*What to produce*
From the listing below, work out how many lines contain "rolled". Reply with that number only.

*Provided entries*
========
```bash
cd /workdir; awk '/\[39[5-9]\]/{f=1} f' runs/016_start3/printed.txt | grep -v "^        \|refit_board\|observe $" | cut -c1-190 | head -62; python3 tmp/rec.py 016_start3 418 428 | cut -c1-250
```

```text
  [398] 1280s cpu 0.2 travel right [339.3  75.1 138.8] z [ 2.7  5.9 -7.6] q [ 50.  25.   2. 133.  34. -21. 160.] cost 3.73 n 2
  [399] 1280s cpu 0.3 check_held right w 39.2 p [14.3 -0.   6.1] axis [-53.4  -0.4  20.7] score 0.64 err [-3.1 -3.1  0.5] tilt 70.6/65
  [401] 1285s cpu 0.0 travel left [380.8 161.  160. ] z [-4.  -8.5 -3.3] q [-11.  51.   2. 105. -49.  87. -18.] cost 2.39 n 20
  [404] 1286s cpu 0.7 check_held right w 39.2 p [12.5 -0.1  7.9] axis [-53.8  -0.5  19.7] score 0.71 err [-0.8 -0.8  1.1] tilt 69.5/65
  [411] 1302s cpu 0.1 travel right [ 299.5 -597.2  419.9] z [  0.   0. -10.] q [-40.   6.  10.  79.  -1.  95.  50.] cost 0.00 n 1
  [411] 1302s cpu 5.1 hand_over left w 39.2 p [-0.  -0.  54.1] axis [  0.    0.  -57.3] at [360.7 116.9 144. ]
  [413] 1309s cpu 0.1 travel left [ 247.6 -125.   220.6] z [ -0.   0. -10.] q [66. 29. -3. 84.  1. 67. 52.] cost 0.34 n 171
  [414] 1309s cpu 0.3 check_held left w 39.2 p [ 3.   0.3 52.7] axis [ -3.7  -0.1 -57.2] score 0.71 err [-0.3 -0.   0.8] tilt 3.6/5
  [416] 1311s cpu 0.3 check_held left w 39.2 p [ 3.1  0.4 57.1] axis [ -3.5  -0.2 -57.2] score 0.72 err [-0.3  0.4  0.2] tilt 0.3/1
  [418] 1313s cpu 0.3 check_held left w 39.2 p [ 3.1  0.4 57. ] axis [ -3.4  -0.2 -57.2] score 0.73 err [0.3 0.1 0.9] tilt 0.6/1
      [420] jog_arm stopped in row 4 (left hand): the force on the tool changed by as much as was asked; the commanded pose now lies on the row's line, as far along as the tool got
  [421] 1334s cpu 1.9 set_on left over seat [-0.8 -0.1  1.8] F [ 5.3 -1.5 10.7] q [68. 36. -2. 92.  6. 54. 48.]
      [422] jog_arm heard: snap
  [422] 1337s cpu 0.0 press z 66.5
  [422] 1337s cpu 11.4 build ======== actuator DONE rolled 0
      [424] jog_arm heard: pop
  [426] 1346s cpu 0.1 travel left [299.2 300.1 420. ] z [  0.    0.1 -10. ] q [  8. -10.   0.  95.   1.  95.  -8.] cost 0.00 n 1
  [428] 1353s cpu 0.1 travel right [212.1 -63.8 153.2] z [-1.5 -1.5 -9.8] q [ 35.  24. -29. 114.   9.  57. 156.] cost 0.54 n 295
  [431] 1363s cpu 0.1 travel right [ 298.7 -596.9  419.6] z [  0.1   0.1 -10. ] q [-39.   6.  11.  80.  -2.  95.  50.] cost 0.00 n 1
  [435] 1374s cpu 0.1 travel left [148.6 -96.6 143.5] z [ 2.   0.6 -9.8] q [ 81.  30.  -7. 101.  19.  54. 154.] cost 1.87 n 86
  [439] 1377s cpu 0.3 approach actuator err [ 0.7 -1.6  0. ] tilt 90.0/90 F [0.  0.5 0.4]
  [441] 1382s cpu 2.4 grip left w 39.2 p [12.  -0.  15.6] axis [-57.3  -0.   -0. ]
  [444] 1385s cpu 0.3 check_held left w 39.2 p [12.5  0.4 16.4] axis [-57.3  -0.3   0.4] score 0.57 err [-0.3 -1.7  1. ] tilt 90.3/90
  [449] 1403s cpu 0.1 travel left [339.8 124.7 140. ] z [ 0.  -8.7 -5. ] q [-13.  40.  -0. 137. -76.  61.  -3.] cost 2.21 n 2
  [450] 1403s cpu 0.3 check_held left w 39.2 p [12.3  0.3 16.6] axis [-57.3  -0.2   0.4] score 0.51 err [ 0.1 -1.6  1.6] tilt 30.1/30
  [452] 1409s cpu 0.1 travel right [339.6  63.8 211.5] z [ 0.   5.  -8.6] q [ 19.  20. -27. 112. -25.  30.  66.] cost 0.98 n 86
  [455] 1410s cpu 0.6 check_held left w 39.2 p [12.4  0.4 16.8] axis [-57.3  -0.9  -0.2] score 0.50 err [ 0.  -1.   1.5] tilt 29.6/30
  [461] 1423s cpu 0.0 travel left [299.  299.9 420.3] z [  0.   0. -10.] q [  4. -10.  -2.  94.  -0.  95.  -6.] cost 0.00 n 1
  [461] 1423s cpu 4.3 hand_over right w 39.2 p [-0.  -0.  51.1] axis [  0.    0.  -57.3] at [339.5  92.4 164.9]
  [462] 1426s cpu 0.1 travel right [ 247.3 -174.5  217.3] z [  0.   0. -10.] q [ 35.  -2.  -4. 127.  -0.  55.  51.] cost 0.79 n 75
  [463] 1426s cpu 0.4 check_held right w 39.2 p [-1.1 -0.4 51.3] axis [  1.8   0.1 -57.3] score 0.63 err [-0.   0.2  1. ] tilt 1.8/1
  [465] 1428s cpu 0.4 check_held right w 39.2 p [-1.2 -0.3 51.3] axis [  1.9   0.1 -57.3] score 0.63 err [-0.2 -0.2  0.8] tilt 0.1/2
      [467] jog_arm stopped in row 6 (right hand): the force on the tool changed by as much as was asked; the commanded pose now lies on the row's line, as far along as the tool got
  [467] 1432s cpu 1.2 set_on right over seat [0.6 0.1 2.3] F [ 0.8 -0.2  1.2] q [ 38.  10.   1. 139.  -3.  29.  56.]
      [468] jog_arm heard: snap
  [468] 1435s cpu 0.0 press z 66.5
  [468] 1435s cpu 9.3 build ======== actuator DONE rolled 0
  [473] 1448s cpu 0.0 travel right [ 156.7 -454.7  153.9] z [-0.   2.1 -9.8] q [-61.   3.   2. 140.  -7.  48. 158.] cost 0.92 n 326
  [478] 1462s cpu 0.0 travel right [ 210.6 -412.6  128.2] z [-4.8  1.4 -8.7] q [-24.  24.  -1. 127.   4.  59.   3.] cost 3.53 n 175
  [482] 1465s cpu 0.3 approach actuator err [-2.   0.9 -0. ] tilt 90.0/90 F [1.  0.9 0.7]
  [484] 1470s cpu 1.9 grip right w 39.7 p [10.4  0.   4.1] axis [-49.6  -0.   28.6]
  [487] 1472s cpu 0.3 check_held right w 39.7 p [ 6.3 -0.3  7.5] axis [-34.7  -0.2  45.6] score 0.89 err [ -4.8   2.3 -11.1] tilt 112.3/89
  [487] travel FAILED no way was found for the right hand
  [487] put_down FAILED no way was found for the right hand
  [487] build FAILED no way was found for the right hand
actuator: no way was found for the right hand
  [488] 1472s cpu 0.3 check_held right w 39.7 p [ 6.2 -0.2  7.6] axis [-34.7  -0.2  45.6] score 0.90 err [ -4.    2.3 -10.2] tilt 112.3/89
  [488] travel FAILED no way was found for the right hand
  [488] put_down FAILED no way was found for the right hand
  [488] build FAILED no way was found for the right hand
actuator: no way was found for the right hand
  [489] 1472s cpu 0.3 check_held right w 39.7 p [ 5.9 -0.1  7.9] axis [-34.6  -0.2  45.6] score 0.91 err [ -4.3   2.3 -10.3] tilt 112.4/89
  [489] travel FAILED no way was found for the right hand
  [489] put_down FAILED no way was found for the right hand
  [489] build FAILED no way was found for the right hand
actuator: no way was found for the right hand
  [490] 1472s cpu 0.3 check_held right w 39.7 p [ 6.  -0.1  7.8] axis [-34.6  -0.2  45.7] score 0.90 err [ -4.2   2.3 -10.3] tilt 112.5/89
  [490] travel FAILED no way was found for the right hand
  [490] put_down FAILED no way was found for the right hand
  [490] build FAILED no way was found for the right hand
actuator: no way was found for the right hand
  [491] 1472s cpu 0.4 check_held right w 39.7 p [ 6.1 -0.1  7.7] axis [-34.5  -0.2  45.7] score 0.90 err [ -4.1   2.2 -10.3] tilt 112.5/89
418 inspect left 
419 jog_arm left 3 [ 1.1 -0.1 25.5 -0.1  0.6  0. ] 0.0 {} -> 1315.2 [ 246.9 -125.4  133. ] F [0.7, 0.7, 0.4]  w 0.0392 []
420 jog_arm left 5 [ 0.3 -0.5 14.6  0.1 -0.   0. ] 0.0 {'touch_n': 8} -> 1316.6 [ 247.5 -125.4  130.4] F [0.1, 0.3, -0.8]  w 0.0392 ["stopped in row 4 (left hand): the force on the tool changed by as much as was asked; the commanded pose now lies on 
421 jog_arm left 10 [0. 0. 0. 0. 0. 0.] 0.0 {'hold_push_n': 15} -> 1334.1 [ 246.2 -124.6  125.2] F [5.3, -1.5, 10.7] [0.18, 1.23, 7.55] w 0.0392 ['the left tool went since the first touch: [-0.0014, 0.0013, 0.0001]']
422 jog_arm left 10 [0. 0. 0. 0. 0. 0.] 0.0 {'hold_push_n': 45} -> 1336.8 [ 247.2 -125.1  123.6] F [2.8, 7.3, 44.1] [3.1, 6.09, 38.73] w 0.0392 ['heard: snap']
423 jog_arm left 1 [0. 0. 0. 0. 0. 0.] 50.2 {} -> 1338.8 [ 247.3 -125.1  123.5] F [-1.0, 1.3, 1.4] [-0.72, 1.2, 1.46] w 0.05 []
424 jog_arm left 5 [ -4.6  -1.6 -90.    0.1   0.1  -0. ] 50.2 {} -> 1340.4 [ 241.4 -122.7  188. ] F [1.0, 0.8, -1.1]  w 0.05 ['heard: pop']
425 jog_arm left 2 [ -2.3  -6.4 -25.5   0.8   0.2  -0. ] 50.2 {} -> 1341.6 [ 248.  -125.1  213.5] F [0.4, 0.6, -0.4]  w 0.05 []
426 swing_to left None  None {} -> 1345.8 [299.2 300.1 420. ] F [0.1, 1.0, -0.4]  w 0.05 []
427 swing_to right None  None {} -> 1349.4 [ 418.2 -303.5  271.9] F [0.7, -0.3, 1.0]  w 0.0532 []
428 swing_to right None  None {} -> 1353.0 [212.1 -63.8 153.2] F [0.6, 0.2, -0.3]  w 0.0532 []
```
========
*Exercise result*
2